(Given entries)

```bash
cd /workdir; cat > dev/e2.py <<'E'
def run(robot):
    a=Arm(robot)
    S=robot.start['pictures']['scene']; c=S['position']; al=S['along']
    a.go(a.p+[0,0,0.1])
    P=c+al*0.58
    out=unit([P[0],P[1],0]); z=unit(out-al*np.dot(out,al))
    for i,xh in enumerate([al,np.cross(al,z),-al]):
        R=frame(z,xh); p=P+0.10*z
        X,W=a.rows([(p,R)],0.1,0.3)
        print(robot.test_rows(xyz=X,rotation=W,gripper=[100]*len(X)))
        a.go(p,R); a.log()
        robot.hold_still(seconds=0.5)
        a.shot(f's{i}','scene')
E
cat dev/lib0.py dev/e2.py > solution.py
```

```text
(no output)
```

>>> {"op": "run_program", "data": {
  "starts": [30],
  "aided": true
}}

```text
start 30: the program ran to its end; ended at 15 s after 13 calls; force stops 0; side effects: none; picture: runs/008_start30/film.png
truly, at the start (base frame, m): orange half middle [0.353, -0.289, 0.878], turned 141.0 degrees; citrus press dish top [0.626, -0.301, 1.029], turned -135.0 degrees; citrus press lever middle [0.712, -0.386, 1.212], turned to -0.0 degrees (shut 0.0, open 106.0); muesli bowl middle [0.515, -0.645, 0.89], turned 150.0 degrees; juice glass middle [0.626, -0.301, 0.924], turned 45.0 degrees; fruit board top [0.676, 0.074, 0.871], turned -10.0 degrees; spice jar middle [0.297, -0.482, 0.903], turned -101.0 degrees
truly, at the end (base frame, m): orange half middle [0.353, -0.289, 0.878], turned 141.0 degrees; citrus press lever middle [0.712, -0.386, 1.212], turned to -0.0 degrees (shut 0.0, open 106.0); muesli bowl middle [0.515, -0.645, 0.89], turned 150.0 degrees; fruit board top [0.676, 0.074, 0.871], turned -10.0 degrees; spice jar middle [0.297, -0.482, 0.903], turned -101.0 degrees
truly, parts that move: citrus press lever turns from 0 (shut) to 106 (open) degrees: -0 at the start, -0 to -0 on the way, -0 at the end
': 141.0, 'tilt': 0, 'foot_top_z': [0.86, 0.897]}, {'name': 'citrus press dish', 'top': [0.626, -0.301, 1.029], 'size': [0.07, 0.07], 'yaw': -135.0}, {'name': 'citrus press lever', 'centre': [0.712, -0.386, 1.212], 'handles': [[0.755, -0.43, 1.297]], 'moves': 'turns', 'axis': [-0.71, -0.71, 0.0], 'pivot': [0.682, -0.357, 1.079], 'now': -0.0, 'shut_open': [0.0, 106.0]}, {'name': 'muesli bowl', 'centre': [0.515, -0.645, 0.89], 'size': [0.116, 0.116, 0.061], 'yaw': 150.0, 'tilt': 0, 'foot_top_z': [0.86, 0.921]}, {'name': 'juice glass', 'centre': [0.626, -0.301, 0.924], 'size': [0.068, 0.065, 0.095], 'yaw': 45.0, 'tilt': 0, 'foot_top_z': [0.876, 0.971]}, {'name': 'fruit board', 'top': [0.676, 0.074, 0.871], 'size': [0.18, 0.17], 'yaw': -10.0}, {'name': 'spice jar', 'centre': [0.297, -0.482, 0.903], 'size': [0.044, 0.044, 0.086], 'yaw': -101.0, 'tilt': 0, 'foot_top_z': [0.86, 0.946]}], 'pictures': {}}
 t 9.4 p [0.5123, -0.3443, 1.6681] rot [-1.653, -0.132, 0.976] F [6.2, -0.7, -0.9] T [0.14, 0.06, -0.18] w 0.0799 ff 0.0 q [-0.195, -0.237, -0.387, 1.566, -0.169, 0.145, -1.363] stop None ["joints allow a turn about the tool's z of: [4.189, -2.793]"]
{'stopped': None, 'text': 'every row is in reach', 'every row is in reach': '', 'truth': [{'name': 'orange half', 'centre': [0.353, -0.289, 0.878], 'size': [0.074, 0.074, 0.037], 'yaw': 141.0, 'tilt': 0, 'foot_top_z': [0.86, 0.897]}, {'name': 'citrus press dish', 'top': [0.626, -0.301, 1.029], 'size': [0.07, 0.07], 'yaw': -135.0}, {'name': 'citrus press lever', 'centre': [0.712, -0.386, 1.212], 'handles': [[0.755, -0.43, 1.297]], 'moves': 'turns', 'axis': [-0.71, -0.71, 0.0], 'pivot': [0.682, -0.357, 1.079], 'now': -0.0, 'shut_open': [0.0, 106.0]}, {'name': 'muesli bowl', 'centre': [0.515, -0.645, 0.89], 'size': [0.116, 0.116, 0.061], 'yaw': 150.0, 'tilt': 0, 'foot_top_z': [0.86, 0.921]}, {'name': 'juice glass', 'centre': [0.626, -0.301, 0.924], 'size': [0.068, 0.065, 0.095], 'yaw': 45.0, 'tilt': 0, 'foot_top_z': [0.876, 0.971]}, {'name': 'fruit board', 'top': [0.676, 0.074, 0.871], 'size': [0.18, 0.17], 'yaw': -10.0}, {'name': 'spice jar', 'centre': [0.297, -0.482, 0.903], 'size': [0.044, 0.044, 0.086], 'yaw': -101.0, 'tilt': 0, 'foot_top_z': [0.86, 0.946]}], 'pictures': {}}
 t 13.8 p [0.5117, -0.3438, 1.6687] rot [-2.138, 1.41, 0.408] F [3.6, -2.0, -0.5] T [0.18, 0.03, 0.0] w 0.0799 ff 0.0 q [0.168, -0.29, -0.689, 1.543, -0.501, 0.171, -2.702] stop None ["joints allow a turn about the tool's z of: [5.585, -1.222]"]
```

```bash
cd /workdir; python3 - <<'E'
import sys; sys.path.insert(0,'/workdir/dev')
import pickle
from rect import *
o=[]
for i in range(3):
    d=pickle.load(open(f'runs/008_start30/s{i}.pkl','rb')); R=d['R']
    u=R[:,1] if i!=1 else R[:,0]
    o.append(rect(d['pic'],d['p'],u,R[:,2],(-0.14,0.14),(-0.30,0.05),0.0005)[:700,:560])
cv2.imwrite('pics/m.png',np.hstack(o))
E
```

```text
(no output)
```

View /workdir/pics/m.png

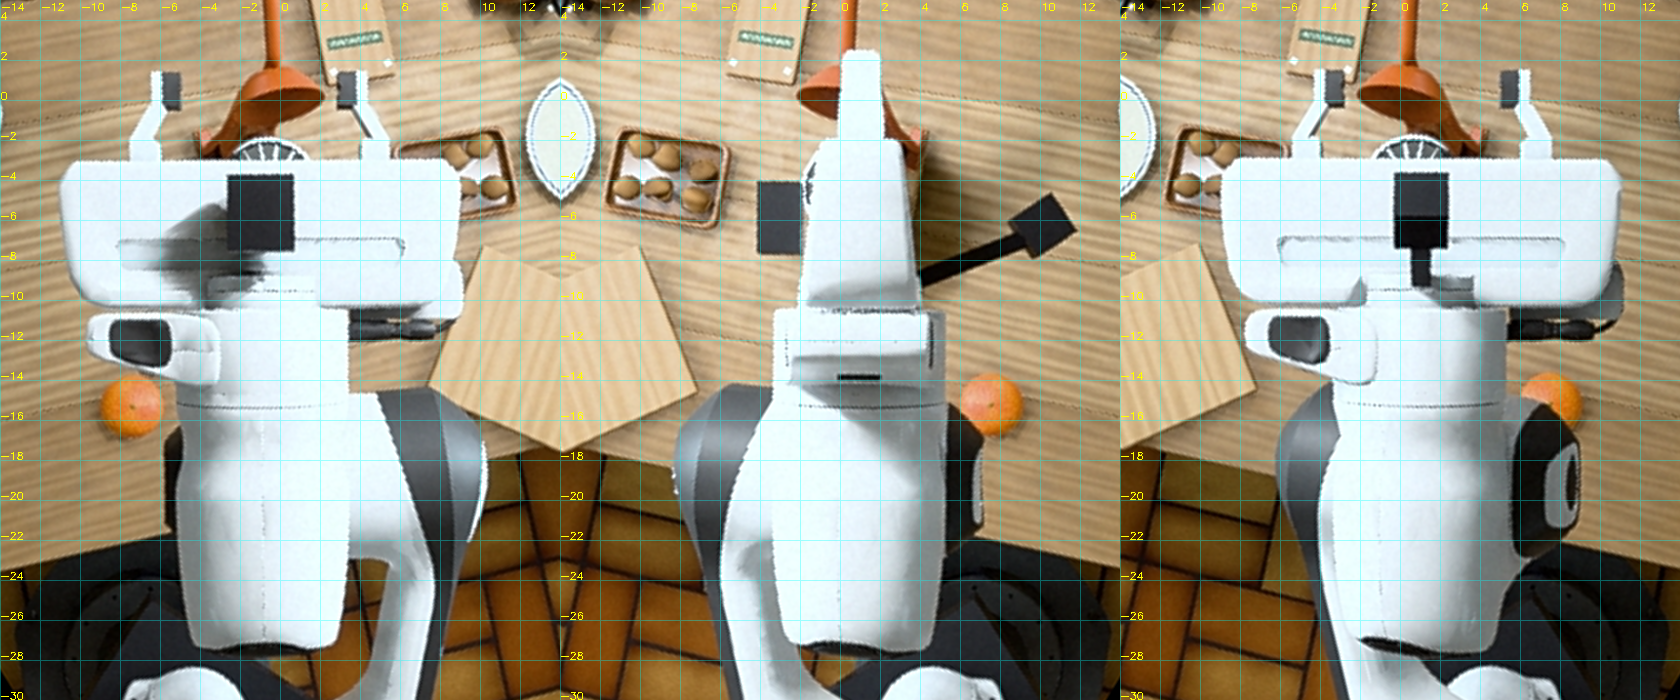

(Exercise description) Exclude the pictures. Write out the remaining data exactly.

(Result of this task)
```bash
cd /workdir; cat > dev/e2.py <<'E'
def run(robot):
    a=Arm(robot)
    S=robot.start['pictures']['scene']; c=S['position']; al=S['along']
    a.go(a.p+[0,0,0.1])
    P=c+al*0.58
    out=unit([P[0],P[1],0]); z=unit(out-al*np.dot(out,al))
    for i,xh in enumerate([al,np.cross(al,z),-al]):
        R=frame(z,xh); p=P+0.10*z
        X,W=a.rows([(p,R)],0.1,0.3)
        print(robot.test_rows(xyz=X,rotation=W,gripper=[100]*len(X)))
        a.go(p,R); a.log()
        robot.hold_still(seconds=0.5)
        a.shot(f's{i}','scene')
E
cat dev/lib0.py dev/e2.py > solution.py
```

```text
(no output)
```

>>> {"op": "run_program", "data": {
  "starts": [30],
  "aided": true
}}

```text
start 30: the program ran to its end; ended at 15 s after 13 calls; force stops 0; side effects: none; picture: runs/008_start30/film.png
truly, at the start (base frame, m): orange half middle [0.353, -0.289, 0.878], turned 141.0 degrees; citrus press dish top [0.626, -0.301, 1.029], turned -135.0 degrees; citrus press lever middle [0.712, -0.386, 1.212], turned to -0.0 degrees (shut 0.0, open 106.0); muesli bowl middle [0.515, -0.645, 0.89], turned 150.0 degrees; juice glass middle [0.626, -0.301, 0.924], turned 45.0 degrees; fruit board top [0.676, 0.074, 0.871], turned -10.0 degrees; spice jar middle [0.297, -0.482, 0.903], turned -101.0 degrees
truly, at the end (base frame, m): orange half middle [0.353, -0.289, 0.878], turned 141.0 degrees; citrus press lever middle [0.712, -0.386, 1.212], turned to -0.0 degrees (shut 0.0, open 106.0); muesli bowl middle [0.515, -0.645, 0.89], turned 150.0 degrees; fruit board top [0.676, 0.074, 0.871], turned -10.0 degrees; spice jar middle [0.297, -0.482, 0.903], turned -101.0 degrees
truly, parts that move: citrus press lever turns from 0 (shut) to 106 (open) degrees: -0 at the start, -0 to -0 on the way, -0 at the end
': 141.0, 'tilt': 0, 'foot_top_z': [0.86, 0.897]}, {'name': 'citrus press dish', 'top': [0.626, -0.301, 1.029], 'size': [0.07, 0.07], 'yaw': -135.0}, {'name': 'citrus press lever', 'centre': [0.712, -0.386, 1.212], 'handles': [[0.755, -0.43, 1.297]], 'moves': 'turns', 'axis': [-0.71, -0.71, 0.0], 'pivot': [0.682, -0.357, 1.079], 'now': -0.0, 'shut_open': [0.0, 106.0]}, {'name': 'muesli bowl', 'centre': [0.515, -0.645, 0.89], 'size': [0.116, 0.116, 0.061], 'yaw': 150.0, 'tilt': 0, 'foot_top_z': [0.86, 0.921]}, {'name': 'juice glass', 'centre': [0.626, -0.301, 0.924], 'size': [0.068, 0.065, 0.095], 'yaw': 45.0, 'tilt': 0, 'foot_top_z': [0.876, 0.971]}, {'name': 'fruit board', 'top': [0.676, 0.074, 0.871], 'size': [0.18, 0.17], 'yaw': -10.0}, {'name': 'spice jar', 'centre': [0.297, -0.482, 0.903], 'size': [0.044, 0.044, 0.086], 'yaw': -101.0, 'tilt': 0, 'foot_top_z': [0.86, 0.946]}], 'pictures': {}}
 t 9.4 p [0.5123, -0.3443, 1.6681] rot [-1.653, -0.132, 0.976] F [6.2, -0.7, -0.9] T [0.14, 0.06, -0.18] w 0.0799 ff 0.0 q [-0.195, -0.237, -0.387, 1.566, -0.169, 0.145, -1.363] stop None ["joints allow a turn about the tool's z of: [4.189, -2.793]"]
{'stopped': None, 'text': 'every row is in reach', 'every row is in reach': '', 'truth': [{'name': 'orange half', 'centre': [0.353, -0.289, 0.878], 'size': [0.074, 0.074, 0.037], 'yaw': 141.0, 'tilt': 0, 'foot_top_z': [0.86, 0.897]}, {'name': 'citrus press dish', 'top': [0.626, -0.301, 1.029], 'size': [0.07, 0.07], 'yaw': -135.0}, {'name': 'citrus press lever', 'centre': [0.712, -0.386, 1.212], 'handles': [[0.755, -0.43, 1.297]], 'moves': 'turns', 'axis': [-0.71, -0.71, 0.0], 'pivot': [0.682, -0.357, 1.079], 'now': -0.0, 'shut_open': [0.0, 106.0]}, {'name': 'muesli bowl', 'centre': [0.515, -0.645, 0.89], 'size': [0.116, 0.116, 0.061], 'yaw': 150.0, 'tilt': 0, 'foot_top_z': [0.86, 0.921]}, {'name': 'juice glass', 'centre': [0.626, -0.301, 0.924], 'size': [0.068, 0.065, 0.095], 'yaw': 45.0, 'tilt': 0, 'foot_top_z': [0.876, 0.971]}, {'name': 'fruit board', 'top': [0.676, 0.074, 0.871], 'size': [0.18, 0.17], 'yaw': -10.0}, {'name': 'spice jar', 'centre': [0.297, -0.482, 0.903], 'size': [0.044, 0.044, 0.086], 'yaw': -101.0, 'tilt': 0, 'foot_top_z': [0.86, 0.946]}], 'pictures': {}}
 t 13.8 p [0.5117, -0.3438, 1.6687] rot [-2.138, 1.41, 0.408] F [3.6, -2.0, -0.5] T [0.18, 0.03, 0.0] w 0.0799 ff 0.0 q [0.168, -0.29, -0.689, 1.543, -0.501, 0.171, -2.702] stop None ["joints allow a turn about the tool's z of: [5.585, -1.222]"]
```

```bash
cd /workdir; python3 - <<'E'
import sys; sys.path.insert(0,'/workdir/dev')
import pickle
from rect import *
o=[]
for i in range(3):
    d=pickle.load(open(f'runs/008_start30/s{i}.pkl','rb')); R=d['R']
    u=R[:,1] if i!=1 else R[:,0]
    o.append(rect(d['pic'],d['p'],u,R[:,2],(-0.14,0.14),(-0.30,0.05),0.0005)[:700,:560])
cv2.imwrite('pics/m.png',np.hstack(o))
E
```

```text
(no output)
```

View /workdir/pics/m.png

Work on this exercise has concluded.